Order, Supreme Court, Bronx County (Kenneth L. Thompson, Jr., J.), entered on or about January 7, 2009, which granted defendants' motion pursuant to CPLR 3216 to dismiss the complaint for failure to prosecute to the extent of directing plaintiff to resume prosecution of the action within 10 days of service of the order with notice of entry, affirmed, without costs.

"When served with a 90-day demand pursuant to CPLR 3216, it is incumbent upon a plaintiff to comply with the demand by

76 A.D.3d 874
filing a note of issue or by moving, before the default date, to either vacate the notice or extend the 90-day period" ( Primiano v. Ginsberg, 55 A.D.3d 709, 709, 865 N.Y.S.2d 639 [2008]; see Serby v. Long Is. Jewish Med. Ctr., 34 A.D.3d 441, 824 N.Y.S.2d 119 [2006], lv. denied 8 N.Y.3d 805, 831 N.Y.S.2d 107, 863 N.E.2d 112 [2007] ). Here, having done neither, to avoid dismissal, this pro se plaintiff was required to show both a "justifiable excuse for the delay and a good and meritorious cause of action" (CPLR 3216 [e] ). Furthermore, CPLR 3216 "is extremely forgiving of litigation delay" ( Baczkowski v. Collins Constr. Co., 89 N.Y.2d 499, 503, 655 N.Y.S.2d 848, 678 N.E.2d 460 [1997] ), and "[t]he nature and degree of the penalty to be imposed on a motion to dismiss for want of prosecution is a matter of discretion with the court" ( Espinoza v. 373-381 Park Ave. S., LLC, 68 A.D.3d 532, 533, 891 N.Y.S.2d 355 [2009] ).

Based on the foregoing principles and under the circumstances presented, the motion court did not abuse its discretion in granting the motion to dismiss conditioned on plaintiff resuming prosecution of the action within 10 days of service of the order with notice of entry. Plaintiff's attempts to obtain counsel twice during this litigation indicate that there was no intent to abandon the action ( see e.g. Di Simone v. Good Samaritan Hosp., 100 N.Y.2d 632, 633-634, 768 N.Y.S.2d 735, 800 N.E.2d 1102 [2003] ). This includes that, in response to the 90-day notice, plaintiff contacted an attorney who, in a September 15, 2008 letter, stated that his firm was considering substituting for the "pro se plaintiff" and requested an additional 30 days to decide whether to take the case.
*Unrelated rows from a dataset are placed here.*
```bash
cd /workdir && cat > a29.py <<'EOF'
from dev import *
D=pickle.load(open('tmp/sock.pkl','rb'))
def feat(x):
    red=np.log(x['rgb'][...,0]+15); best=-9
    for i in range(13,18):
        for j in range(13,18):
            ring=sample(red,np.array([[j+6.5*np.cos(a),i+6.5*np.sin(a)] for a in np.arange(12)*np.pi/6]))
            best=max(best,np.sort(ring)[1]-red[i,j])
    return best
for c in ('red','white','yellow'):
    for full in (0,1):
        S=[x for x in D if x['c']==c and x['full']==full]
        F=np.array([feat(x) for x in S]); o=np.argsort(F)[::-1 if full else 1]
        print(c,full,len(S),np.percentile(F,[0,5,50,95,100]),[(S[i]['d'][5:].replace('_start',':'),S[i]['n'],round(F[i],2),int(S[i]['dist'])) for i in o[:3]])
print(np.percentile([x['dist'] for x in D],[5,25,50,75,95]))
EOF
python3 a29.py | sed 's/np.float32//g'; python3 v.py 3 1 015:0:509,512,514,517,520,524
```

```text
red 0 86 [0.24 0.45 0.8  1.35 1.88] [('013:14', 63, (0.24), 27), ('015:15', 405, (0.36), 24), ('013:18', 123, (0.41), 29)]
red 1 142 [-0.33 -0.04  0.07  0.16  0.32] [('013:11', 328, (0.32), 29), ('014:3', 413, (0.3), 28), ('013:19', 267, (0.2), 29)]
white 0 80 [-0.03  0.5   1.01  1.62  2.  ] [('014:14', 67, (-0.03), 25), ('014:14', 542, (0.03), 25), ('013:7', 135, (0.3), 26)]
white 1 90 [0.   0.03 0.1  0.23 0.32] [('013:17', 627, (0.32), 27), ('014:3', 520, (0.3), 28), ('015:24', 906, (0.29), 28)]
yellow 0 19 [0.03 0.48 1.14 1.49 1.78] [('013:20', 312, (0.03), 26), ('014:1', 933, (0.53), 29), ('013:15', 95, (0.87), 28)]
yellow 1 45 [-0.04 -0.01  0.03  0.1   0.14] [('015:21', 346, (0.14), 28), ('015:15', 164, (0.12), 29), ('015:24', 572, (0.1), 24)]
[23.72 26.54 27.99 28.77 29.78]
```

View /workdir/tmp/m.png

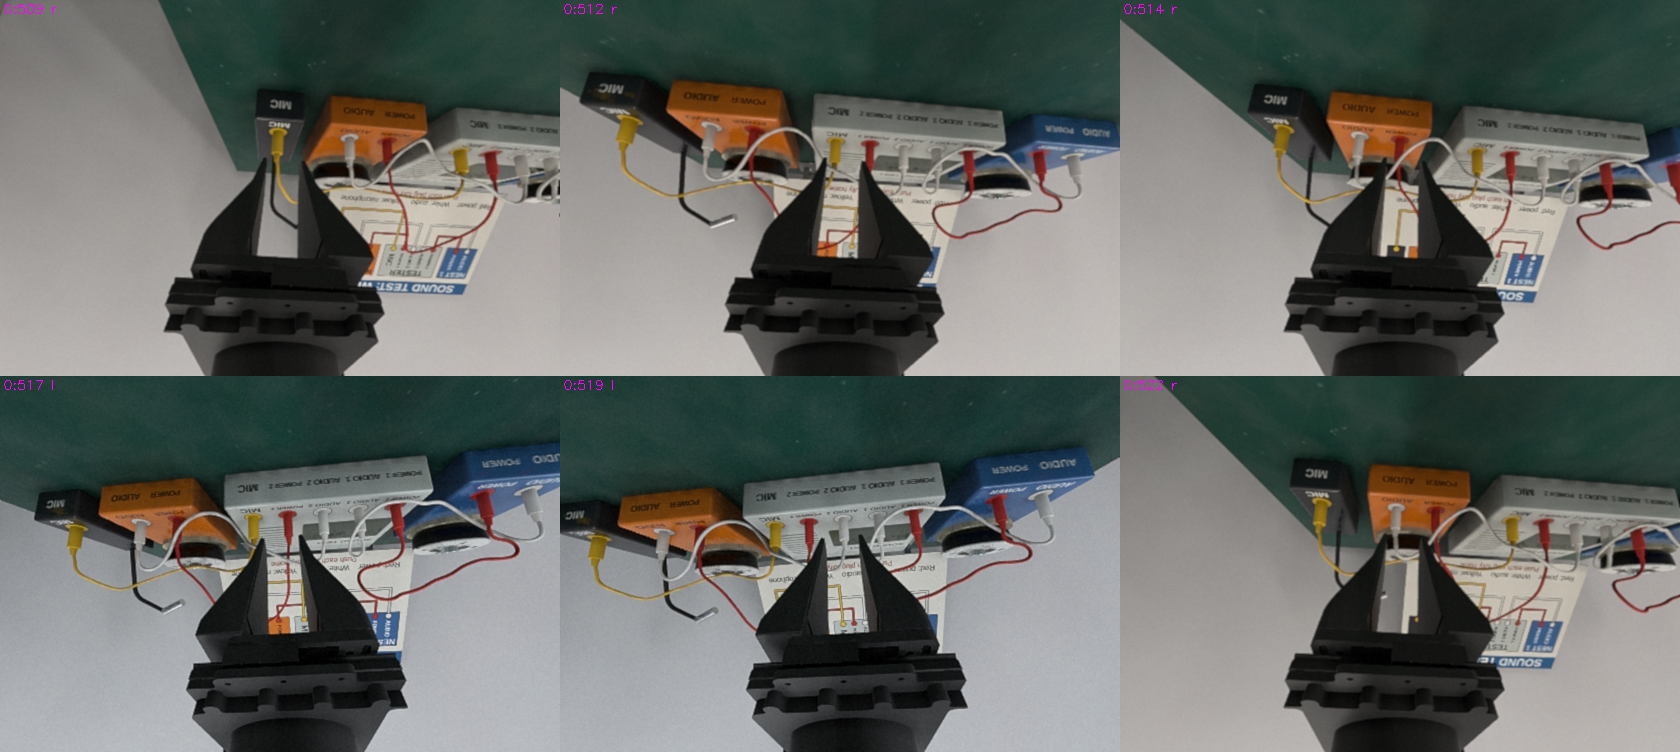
Thus, plaintiff clearly met with an attorney in an attempt to resume this litigation. There is also evidence in the record that counsel for the defense refused to call back plaintiff's initial counsel. Contrary to defendants' contention, the "complaint, verified by plaintiff on the basis of personal knowledge and which detailed [the defendants'] acts of negligence, was a sufficient affidavit of merits" ( Salch v. Paratore, 60 N.Y.2d 851, 852-53, 470 N.Y.S.2d 138, 458 N.E.2d 379 [1983] ).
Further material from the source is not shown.